Layla wakes up to find herself in another world. For a second she believed that this was her chance to start fresh, but that was before she realised she had transmigrated into an otome game as a villainess, doomed to die. In a fight to survive she constantly struggles to figure out exactly how she should be living. Trigger warning: mentions of suicide, depression, anxiety, abuse!

Winnie_1409 · Fantasy
Not enough ratings
51 Chs

Chapter 47 - A torturous interrogation

The questions were endless. It was obvious that many of them were convinced that I was guilty, adamant about coercing me into giving a false confession. They were relentless, interrogating me for hours on end. Even though I hadn't done anything wrong, I could feel it all chipping away at me. All the glares and accusations were so effective in making me feel as though I was truly guilty. It was either that, or I felt like confessing would at least save me from this punishment I was currently facing. It would do it injustice to simply refer to it as an investigation. In reality, it was torture. Regardless of how serious the case was, or the fact that the victim was a princess, to carry out questioning for so long was inhumane. If I didn't already feel like passing out from my earlier lack of sleep, I definitely did now. Many times I found my eyes blurring as sleep was trying to overtake me but they would not allow me to rest. When it felt as though my breathing was beginning to slow into a steady pace, a loud bang on the table would wake me up from them slamming their hands on the table. I was repeating the same words over and over again, but despite me giving them the truth, they did not want it. They wanted something, anything, to implicate me and support their assumptions about what took place. Every word I said was disregarded as it didn't provide them with what they had wished for. With hysterical faces they yelled at me to be honest, as if honesty meant saying what would please them. 
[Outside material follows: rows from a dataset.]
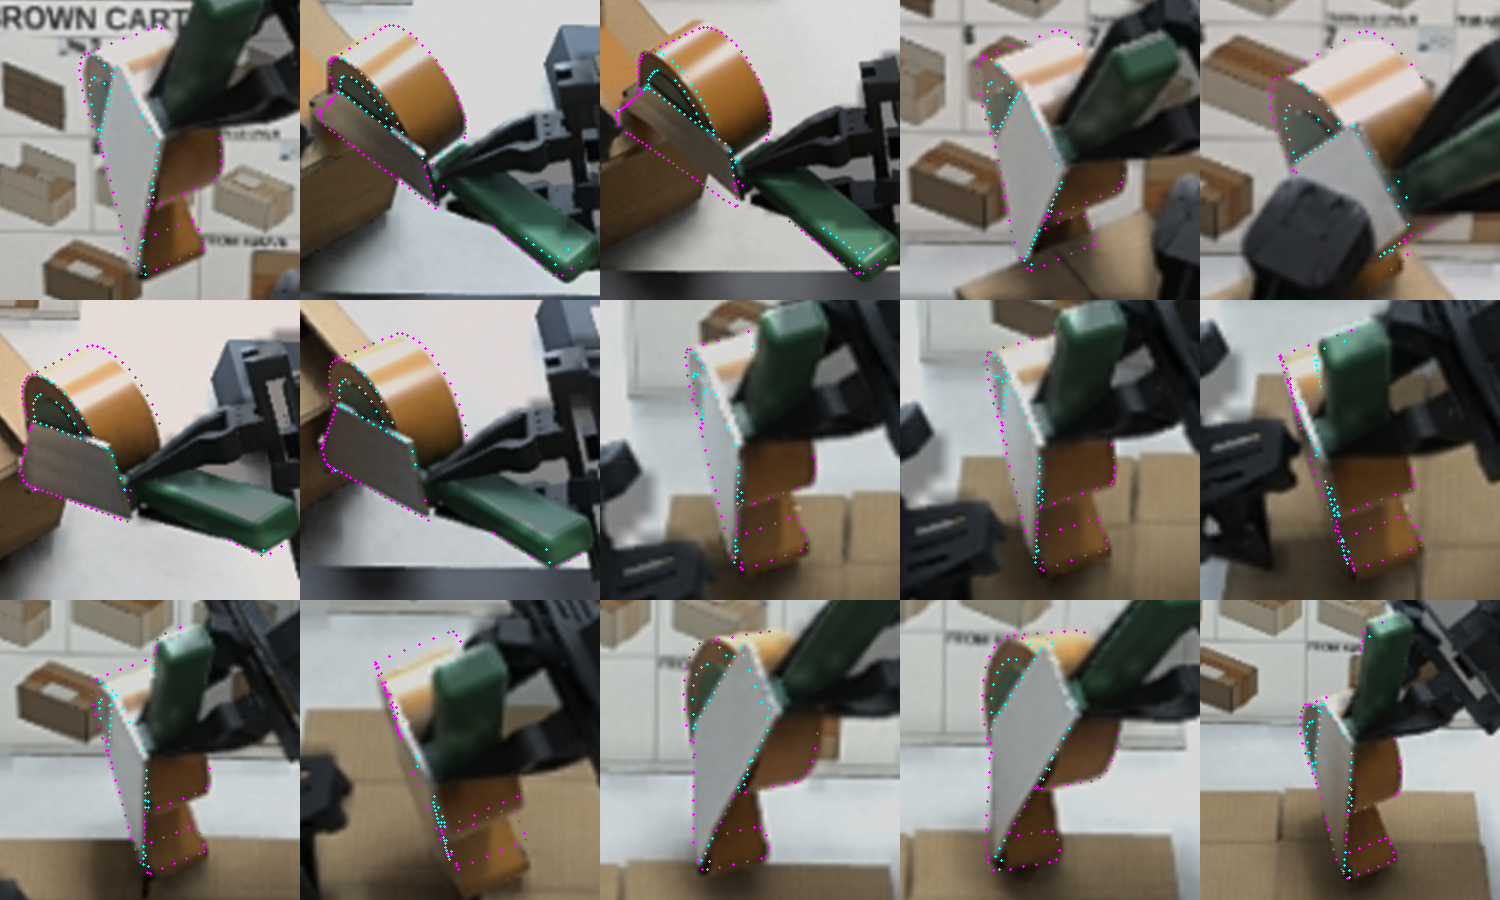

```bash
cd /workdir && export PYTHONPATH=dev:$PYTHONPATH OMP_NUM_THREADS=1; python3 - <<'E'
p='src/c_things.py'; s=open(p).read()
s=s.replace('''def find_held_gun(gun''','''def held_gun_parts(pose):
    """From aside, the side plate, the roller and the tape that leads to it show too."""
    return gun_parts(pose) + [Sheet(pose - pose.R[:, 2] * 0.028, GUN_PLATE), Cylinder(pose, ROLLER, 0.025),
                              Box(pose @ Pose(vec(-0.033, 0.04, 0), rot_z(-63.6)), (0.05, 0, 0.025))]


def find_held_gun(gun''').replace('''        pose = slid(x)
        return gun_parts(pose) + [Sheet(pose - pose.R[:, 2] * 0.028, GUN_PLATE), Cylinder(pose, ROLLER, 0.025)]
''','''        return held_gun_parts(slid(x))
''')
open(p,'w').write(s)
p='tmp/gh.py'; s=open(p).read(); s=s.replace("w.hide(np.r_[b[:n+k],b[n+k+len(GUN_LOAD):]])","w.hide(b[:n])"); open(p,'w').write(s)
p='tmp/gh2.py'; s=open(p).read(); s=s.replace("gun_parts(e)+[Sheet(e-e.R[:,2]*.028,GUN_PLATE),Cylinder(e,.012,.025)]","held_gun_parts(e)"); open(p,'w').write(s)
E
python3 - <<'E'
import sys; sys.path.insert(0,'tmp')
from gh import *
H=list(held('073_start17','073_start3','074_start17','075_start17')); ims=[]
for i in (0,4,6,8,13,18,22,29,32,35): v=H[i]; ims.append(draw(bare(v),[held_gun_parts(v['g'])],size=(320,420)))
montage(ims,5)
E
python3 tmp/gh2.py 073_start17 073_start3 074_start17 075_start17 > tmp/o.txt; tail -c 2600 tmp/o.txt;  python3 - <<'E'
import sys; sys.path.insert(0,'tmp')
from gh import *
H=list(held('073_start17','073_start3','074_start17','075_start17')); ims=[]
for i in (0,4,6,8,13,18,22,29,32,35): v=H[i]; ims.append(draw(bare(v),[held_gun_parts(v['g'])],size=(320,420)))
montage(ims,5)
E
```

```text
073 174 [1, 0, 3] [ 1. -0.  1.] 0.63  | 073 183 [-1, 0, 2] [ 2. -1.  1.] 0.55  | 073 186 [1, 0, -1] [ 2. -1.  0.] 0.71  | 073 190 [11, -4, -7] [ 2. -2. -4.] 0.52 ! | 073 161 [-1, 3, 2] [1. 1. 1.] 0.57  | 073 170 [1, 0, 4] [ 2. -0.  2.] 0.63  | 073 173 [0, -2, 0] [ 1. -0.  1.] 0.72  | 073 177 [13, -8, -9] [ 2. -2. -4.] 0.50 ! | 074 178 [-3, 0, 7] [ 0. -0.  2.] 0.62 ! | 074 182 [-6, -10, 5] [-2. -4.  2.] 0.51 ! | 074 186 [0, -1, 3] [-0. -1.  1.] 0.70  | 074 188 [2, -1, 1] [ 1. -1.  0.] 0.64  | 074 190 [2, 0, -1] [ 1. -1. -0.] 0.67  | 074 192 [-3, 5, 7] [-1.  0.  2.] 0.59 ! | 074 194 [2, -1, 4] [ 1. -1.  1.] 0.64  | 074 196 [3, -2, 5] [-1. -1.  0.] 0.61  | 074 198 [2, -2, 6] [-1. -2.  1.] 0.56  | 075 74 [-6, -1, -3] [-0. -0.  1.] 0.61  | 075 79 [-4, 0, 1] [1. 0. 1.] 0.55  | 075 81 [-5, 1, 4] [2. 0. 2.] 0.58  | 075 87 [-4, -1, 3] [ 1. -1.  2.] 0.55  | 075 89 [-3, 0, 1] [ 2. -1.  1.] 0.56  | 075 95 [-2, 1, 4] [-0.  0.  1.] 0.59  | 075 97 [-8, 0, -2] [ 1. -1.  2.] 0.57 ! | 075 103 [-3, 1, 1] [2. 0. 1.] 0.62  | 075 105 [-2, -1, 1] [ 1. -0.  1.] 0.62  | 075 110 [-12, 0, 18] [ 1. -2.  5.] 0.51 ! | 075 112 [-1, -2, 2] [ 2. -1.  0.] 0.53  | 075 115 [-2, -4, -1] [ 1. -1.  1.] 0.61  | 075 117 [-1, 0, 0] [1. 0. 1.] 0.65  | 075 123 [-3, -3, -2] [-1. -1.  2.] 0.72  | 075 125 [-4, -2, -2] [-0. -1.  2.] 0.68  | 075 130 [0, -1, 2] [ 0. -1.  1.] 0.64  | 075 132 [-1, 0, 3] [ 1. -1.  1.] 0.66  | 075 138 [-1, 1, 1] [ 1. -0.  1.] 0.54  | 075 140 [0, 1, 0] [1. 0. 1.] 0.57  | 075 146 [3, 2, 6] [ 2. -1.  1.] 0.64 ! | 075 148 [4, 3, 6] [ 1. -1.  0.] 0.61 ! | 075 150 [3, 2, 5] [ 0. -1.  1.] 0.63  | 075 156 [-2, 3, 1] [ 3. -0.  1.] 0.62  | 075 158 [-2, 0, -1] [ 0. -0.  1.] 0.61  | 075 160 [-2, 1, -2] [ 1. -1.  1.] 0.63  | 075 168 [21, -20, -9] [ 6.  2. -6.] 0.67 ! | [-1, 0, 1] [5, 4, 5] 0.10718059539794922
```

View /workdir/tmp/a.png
I was upset beyond measure but I couldn't act on it. They were waiting for me to slip up, to show that I had any proper human emotions, because then they could bend me to their will. If I got angry, I would be blamed. If I got defensive I would be blamed, and if I was unresponsive or unfeeling I would be blamed. There was no way out because it would only happen the way those with power wanted it. That was the law of this world. On nothing else but a few words, I was already deemed guilty in the eyes of the public. Nothing I said held any value because they seemed to be lies from the mouth of a vicious girl who would harm even her closest of friends. I was the cunning one who would try to murder someone and then cry to them to feign innocence. Wasn't that how it was always meant to be? From the very moment I was born, I was destined to be here. It was unfair that they had spent so much time questioning me when I felt they could have done a better job at finding the real perpetrator. It was frustrating to think that the person who had harmed Elina was sitting comfortably thinking that I would take the fall for it. Most frustrating of all, was thinking about how Elina felt about this entire situation. She had full faith in me, that I knew. But how would she feel knowing that the real person who had harmed her would likely still be nearby and attack her again? Worse yet was the knowledge that there wouldn't be enough protection in place should that happen, because all of the focus and attention is being diverted elsewhere.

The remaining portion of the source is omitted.